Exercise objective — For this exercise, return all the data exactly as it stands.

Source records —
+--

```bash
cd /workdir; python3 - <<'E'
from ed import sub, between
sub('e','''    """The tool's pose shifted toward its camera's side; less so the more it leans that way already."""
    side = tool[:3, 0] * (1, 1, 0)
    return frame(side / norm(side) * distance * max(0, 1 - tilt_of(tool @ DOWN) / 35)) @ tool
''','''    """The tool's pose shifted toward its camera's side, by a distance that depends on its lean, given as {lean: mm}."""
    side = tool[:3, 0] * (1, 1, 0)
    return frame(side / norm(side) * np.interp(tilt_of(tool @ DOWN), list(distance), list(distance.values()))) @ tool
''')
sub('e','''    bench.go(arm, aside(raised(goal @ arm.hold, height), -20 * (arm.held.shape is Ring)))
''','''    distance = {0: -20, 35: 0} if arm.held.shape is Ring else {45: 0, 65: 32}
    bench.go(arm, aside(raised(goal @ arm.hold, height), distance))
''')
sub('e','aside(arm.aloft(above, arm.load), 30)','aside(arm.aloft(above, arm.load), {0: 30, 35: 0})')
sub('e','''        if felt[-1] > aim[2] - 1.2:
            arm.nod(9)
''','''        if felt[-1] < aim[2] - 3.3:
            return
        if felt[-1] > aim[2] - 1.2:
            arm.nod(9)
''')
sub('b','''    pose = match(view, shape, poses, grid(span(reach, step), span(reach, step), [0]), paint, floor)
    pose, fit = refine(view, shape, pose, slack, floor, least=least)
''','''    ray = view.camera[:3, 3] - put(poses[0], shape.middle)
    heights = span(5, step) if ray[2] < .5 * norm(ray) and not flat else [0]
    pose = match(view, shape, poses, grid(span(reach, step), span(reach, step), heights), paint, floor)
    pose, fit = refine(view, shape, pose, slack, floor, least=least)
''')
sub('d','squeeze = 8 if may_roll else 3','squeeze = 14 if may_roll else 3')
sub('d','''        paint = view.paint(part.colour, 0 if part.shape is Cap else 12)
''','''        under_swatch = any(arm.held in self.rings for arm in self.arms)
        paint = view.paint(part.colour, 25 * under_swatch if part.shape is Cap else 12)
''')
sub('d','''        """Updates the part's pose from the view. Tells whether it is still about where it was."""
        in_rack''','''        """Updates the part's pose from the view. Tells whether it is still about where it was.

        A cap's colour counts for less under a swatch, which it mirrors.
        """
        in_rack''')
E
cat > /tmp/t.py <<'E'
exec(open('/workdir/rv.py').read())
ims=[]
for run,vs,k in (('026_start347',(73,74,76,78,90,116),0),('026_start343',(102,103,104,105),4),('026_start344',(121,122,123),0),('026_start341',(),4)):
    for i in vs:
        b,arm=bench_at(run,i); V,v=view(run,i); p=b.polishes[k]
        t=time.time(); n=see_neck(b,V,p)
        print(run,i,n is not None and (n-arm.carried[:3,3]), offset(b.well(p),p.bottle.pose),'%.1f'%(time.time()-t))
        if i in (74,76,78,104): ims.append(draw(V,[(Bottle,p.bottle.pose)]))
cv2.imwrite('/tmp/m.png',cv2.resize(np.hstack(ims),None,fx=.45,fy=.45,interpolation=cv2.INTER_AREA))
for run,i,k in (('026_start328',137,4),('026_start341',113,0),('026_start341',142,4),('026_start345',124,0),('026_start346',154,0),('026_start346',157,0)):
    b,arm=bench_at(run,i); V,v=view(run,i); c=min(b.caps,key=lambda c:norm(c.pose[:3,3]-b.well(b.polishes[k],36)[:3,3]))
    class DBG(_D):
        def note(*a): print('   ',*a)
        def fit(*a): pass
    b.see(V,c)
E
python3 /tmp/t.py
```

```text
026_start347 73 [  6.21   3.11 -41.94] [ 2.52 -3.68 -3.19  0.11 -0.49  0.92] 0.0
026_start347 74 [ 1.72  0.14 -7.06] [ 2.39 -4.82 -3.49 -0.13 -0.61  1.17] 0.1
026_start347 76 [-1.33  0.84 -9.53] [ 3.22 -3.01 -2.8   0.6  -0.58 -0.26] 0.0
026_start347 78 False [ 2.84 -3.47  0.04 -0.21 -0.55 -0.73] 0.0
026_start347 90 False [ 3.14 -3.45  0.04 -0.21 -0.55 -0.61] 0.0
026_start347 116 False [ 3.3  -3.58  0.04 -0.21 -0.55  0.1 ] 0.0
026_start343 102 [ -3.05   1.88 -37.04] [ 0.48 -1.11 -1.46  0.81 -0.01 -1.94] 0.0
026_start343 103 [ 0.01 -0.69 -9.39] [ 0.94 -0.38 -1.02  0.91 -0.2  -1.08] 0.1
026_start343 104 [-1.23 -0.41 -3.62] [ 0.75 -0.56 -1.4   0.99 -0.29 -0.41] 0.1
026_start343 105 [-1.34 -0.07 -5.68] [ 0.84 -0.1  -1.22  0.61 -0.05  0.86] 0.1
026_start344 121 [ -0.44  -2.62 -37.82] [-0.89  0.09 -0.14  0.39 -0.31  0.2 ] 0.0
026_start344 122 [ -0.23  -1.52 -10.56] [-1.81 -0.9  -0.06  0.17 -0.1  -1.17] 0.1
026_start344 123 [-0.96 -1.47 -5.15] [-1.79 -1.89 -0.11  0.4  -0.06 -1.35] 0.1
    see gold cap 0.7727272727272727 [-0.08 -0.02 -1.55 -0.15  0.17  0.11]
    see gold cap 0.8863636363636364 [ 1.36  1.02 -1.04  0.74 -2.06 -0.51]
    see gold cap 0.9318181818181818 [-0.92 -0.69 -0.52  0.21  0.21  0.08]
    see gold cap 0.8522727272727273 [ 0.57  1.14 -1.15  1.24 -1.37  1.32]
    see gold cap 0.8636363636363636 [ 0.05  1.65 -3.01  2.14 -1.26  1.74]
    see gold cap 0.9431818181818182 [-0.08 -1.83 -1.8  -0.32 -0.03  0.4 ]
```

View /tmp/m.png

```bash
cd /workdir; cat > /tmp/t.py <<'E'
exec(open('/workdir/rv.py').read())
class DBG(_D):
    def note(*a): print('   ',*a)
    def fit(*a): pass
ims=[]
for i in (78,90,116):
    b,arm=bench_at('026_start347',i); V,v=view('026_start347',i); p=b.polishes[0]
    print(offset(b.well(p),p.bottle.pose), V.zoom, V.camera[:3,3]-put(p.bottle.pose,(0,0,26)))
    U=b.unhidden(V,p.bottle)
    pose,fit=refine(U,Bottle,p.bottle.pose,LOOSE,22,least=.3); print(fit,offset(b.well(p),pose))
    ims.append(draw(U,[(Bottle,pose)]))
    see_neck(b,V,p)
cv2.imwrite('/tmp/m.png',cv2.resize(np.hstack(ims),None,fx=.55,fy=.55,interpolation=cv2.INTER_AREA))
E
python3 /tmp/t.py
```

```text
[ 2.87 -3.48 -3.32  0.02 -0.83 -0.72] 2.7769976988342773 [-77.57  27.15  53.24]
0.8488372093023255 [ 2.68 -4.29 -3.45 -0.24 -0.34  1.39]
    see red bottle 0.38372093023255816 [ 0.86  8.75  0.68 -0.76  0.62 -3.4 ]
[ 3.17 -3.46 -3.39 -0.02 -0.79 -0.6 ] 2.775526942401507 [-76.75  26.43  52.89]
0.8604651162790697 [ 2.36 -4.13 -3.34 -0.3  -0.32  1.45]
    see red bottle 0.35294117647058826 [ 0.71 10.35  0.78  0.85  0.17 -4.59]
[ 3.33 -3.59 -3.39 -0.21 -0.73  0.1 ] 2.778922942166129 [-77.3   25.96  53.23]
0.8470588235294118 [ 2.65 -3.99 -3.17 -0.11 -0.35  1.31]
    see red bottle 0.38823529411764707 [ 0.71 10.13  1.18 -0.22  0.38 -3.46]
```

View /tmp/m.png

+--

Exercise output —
```bash
cd /workdir; python3 - <<'E'
from ed import sub, between
sub('e','''    """The tool's pose shifted toward its camera's side; less so the more it leans that way already."""
    side = tool[:3, 0] * (1, 1, 0)
    return frame(side / norm(side) * distance * max(0, 1 - tilt_of(tool @ DOWN) / 35)) @ tool
''','''    """The tool's pose shifted toward its camera's side, by a distance that depends on its lean, given as {lean: mm}."""
    side = tool[:3, 0] * (1, 1, 0)
    return frame(side / norm(side) * np.interp(tilt_of(tool @ DOWN), list(distance), list(distance.values()))) @ tool
''')
sub('e','''    bench.go(arm, aside(raised(goal @ arm.hold, height), -20 * (arm.held.shape is Ring)))
''','''    distance = {0: -20, 35: 0} if arm.held.shape is Ring else {45: 0, 65: 32}
    bench.go(arm, aside(raised(goal @ arm.hold, height), distance))
''')
sub('e','aside(arm.aloft(above, arm.load), 30)','aside(arm.aloft(above, arm.load), {0: 30, 35: 0})')
sub('e','''        if felt[-1] > aim[2] - 1.2:
            arm.nod(9)
''','''        if felt[-1] < aim[2] - 3.3:
            return
        if felt[-1] > aim[2] - 1.2:
            arm.nod(9)
''')
sub('b','''    pose = match(view, shape, poses, grid(span(reach, step), span(reach, step), [0]), paint, floor)
    pose, fit = refine(view, shape, pose, slack, floor, least=least)
''','''    ray = view.camera[:3, 3] - put(poses[0], shape.middle)
    heights = span(5, step) if ray[2] < .5 * norm(ray) and not flat else [0]
    pose = match(view, shape, poses, grid(span(reach, step), span(reach, step), heights), paint, floor)
    pose, fit = refine(view, shape, pose, slack, floor, least=least)
''')
sub('d','squeeze = 8 if may_roll else 3','squeeze = 14 if may_roll else 3')
sub('d','''        paint = view.paint(part.colour, 0 if part.shape is Cap else 12)
''','''        under_swatch = any(arm.held in self.rings for arm in self.arms)
        paint = view.paint(part.colour, 25 * under_swatch if part.shape is Cap else 12)
''')
sub('d','''        """Updates the part's pose from the view. Tells whether it is still about where it was."""
        in_rack''','''        """Updates the part's pose from the view. Tells whether it is still about where it was.

        A cap's colour counts for less under a swatch, which it mirrors.
        """
        in_rack''')
E
cat > /tmp/t.py <<'E'
exec(open('/workdir/rv.py').read())
ims=[]
for run,vs,k in (('026_start347',(73,74,76,78,90,116),0),('026_start343',(102,103,104,105),4),('026_start344',(121,122,123),0),('026_start341',(),4)):
    for i in vs:
        b,arm=bench_at(run,i); V,v=view(run,i); p=b.polishes[k]
        t=time.time(); n=see_neck(b,V,p)
        print(run,i,n is not None and (n-arm.carried[:3,3]), offset(b.well(p),p.bottle.pose),'%.1f'%(time.time()-t))
        if i in (74,76,78,104): ims.append(draw(V,[(Bottle,p.bottle.pose)]))
cv2.imwrite('/tmp/m.png',cv2.resize(np.hstack(ims),None,fx=.45,fy=.45,interpolation=cv2.INTER_AREA))
for run,i,k in (('026_start328',137,4),('026_start341',113,0),('026_start341',142,4),('026_start345',124,0),('026_start346',154,0),('026_start346',157,0)):
    b,arm=bench_at(run,i); V,v=view(run,i); c=min(b.caps,key=lambda c:norm(c.pose[:3,3]-b.well(b.polishes[k],36)[:3,3]))
    class DBG(_D):
        def note(*a): print('   ',*a)
        def fit(*a): pass
    b.see(V,c)
E
python3 /tmp/t.py
```

```text
026_start347 73 [  6.21   3.11 -41.94] [ 2.52 -3.68 -3.19  0.11 -0.49  0.92] 0.0
026_start347 74 [ 1.72  0.14 -7.06] [ 2.39 -4.82 -3.49 -0.13 -0.61  1.17] 0.1
026_start347 76 [-1.33  0.84 -9.53] [ 3.22 -3.01 -2.8   0.6  -0.58 -0.26] 0.0
026_start347 78 False [ 2.84 -3.47  0.04 -0.21 -0.55 -0.73] 0.0
026_start347 90 False [ 3.14 -3.45  0.04 -0.21 -0.55 -0.61] 0.0
026_start347 116 False [ 3.3  -3.58  0.04 -0.21 -0.55  0.1 ] 0.0
026_start343 102 [ -3.05   1.88 -37.04] [ 0.48 -1.11 -1.46  0.81 -0.01 -1.94] 0.0
026_start343 103 [ 0.01 -0.69 -9.39] [ 0.94 -0.38 -1.02  0.91 -0.2  -1.08] 0.1
026_start343 104 [-1.23 -0.41 -3.62] [ 0.75 -0.56 -1.4   0.99 -0.29 -0.41] 0.1
026_start343 105 [-1.34 -0.07 -5.68] [ 0.84 -0.1  -1.22  0.61 -0.05  0.86] 0.1
026_start344 121 [ -0.44  -2.62 -37.82] [-0.89  0.09 -0.14  0.39 -0.31  0.2 ] 0.0
026_start344 122 [ -0.23  -1.52 -10.56] [-1.81 -0.9  -0.06  0.17 -0.1  -1.17] 0.1
026_start344 123 [-0.96 -1.47 -5.15] [-1.79 -1.89 -0.11  0.4  -0.06 -1.35] 0.1
    see gold cap 0.7727272727272727 [-0.08 -0.02 -1.55 -0.15  0.17  0.11]
    see gold cap 0.8863636363636364 [ 1.36  1.02 -1.04  0.74 -2.06 -0.51]
    see gold cap 0.9318181818181818 [-0.92 -0.69 -0.52  0.21  0.21  0.08]
    see gold cap 0.8522727272727273 [ 0.57  1.14 -1.15  1.24 -1.37  1.32]
    see gold cap 0.8636363636363636 [ 0.05  1.65 -3.01  2.14 -1.26  1.74]
    see gold cap 0.9431818181818182 [-0.08 -1.83 -1.8  -0.32 -0.03  0.4 ]
```

View /tmp/m.png

```bash
cd /workdir; cat > /tmp/t.py <<'E'
exec(open('/workdir/rv.py').read())
class DBG(_D):
    def note(*a): print('   ',*a)
    def fit(*a): pass
ims=[]
for i in (78,90,116):
    b,arm=bench_at('026_start347',i); V,v=view('026_start347',i); p=b.polishes[0]
    print(offset(b.well(p),p.bottle.pose), V.zoom, V.camera[:3,3]-put(p.bottle.pose,(0,0,26)))
    U=b.unhidden(V,p.bottle)
    pose,fit=refine(U,Bottle,p.bottle.pose,LOOSE,22,least=.3); print(fit,offset(b.well(p),pose))
    ims.append(draw(U,[(Bottle,pose)]))
    see_neck(b,V,p)
cv2.imwrite('/tmp/m.png',cv2.resize(np.hstack(ims),None,fx=.55,fy=.55,interpolation=cv2.INTER_AREA))
E
python3 /tmp/t.py
```

```text
[ 2.87 -3.48 -3.32  0.02 -0.83 -0.72] 2.7769976988342773 [-77.57  27.15  53.24]
0.8488372093023255 [ 2.68 -4.29 -3.45 -0.24 -0.34  1.39]
    see red bottle 0.38372093023255816 [ 0.86  8.75  0.68 -0.76  0.62 -3.4 ]
[ 3.17 -3.46 -3.39 -0.02 -0.79 -0.6 ] 2.775526942401507 [-76.75  26.43  52.89]
0.8604651162790697 [ 2.36 -4.13 -3.34 -0.3  -0.32  1.45]
    see red bottle 0.35294117647058826 [ 0.71 10.35  0.78  0.85  0.17 -4.59]
[ 3.33 -3.59 -3.39 -0.21 -0.73  0.1 ] 2.778922942166129 [-77.3   25.96  53.23]
0.8470588235294118 [ 2.65 -3.99 -3.17 -0.11 -0.35  1.31]
    see red bottle 0.38823529411764707 [ 0.71 10.13  1.18 -0.22  0.38 -3.46]
```

View /tmp/m.png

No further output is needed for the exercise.